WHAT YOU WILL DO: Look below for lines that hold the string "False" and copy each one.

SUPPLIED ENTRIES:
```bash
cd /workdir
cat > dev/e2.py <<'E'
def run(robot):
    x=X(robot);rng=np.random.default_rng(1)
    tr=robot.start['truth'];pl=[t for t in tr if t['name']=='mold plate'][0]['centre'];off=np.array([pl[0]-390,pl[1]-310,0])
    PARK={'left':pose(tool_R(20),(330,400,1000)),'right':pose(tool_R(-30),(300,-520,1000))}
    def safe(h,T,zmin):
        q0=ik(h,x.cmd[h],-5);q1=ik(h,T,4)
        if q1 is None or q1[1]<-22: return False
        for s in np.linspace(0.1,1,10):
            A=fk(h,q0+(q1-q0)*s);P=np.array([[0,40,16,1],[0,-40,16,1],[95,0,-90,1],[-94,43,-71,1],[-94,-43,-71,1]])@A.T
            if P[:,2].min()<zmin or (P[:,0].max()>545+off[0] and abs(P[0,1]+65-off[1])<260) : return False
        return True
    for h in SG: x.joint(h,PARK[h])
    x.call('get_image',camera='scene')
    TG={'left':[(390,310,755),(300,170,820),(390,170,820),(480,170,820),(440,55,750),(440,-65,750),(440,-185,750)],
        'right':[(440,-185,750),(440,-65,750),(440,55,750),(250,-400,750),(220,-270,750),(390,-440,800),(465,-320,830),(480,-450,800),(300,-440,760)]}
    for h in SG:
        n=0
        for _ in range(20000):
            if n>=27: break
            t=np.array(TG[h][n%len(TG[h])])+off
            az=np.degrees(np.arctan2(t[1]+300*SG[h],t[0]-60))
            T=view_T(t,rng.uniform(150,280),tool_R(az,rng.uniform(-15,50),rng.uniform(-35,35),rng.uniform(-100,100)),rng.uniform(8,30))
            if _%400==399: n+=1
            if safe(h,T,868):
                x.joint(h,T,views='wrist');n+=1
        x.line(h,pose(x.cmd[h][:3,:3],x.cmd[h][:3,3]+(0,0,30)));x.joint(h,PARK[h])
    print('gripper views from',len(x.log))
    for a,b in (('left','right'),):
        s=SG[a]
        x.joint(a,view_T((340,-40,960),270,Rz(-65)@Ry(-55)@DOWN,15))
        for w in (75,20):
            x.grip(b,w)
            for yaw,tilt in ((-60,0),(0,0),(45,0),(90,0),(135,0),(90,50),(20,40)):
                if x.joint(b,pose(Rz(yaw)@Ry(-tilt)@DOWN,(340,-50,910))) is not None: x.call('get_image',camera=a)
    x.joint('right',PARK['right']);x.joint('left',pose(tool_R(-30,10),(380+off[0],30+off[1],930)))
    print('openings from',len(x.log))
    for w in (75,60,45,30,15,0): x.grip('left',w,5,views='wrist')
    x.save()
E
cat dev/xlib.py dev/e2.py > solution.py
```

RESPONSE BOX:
        if q1 is None or q1[1]<-22: return False
            if P[:,2].min()<zmin or (P[:,0].max()>545+off[0] and abs(P[0,1]+65-off[1])<260) : return False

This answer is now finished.